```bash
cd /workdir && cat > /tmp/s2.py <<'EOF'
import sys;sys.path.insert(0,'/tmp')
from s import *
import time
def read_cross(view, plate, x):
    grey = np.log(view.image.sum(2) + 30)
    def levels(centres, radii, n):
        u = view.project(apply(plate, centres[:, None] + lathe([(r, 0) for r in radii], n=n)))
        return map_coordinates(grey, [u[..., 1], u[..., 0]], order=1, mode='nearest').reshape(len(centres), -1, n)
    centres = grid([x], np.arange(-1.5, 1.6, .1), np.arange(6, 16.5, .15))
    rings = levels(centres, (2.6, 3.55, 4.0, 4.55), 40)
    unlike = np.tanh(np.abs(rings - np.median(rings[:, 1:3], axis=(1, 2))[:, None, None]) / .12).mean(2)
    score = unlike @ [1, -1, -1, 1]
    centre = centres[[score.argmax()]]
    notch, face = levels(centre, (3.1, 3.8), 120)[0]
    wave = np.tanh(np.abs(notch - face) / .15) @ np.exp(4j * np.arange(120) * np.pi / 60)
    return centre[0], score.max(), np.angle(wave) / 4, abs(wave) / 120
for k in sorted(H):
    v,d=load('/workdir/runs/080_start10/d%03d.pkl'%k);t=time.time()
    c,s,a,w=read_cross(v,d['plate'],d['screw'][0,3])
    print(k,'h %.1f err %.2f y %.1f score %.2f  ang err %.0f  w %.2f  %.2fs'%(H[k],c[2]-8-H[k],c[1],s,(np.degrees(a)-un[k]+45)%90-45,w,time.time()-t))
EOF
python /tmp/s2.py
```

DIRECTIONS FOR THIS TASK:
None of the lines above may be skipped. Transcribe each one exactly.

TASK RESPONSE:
```bash
cd /workdir && cat > /tmp/s2.py <<'EOF'
import sys;sys.path.insert(0,'/tmp')
from s import *
import time
def read_cross(view, plate, x):
    grey = np.log(view.image.sum(2) + 30)
    def levels(centres, radii, n):
        u = view.project(apply(plate, centres[:, None] + lathe([(r, 0) for r in radii], n=n)))
        return map_coordinates(grey, [u[..., 1], u[..., 0]], order=1, mode='nearest').reshape(len(centres), -1, n)
    centres = grid([x], np.arange(-1.5, 1.6, .1), np.arange(6, 16.5, .15))
    rings = levels(centres, (2.6, 3.55, 4.0, 4.55), 40)
    unlike = np.tanh(np.abs(rings - np.median(rings[:, 1:3], axis=(1, 2))[:, None, None]) / .12).mean(2)
    score = unlike @ [1, -1, -1, 1]
    centre = centres[[score.argmax()]]
    notch, face = levels(centre, (3.1, 3.8), 120)[0]
    wave = np.tanh(np.abs(notch - face) / .15) @ np.exp(4j * np.arange(120) * np.pi / 60)
    return centre[0], score.max(), np.angle(wave) / 4, abs(wave) / 120
for k in sorted(H):
    v,d=load('/workdir/runs/080_start10/d%03d.pkl'%k);t=time.time()
    c,s,a,w=read_cross(v,d['plate'],d['screw'][0,3])
    print(k,'h %.1f err %.2f y %.1f score %.2f  ang err %.0f  w %.2f  %.2fs'%(H[k],c[2]-8-H[k],c[1],s,(np.degrees(a)-un[k]+45)%90-45,w,time.time()-t))
EOF
python /tmp/s2.py
```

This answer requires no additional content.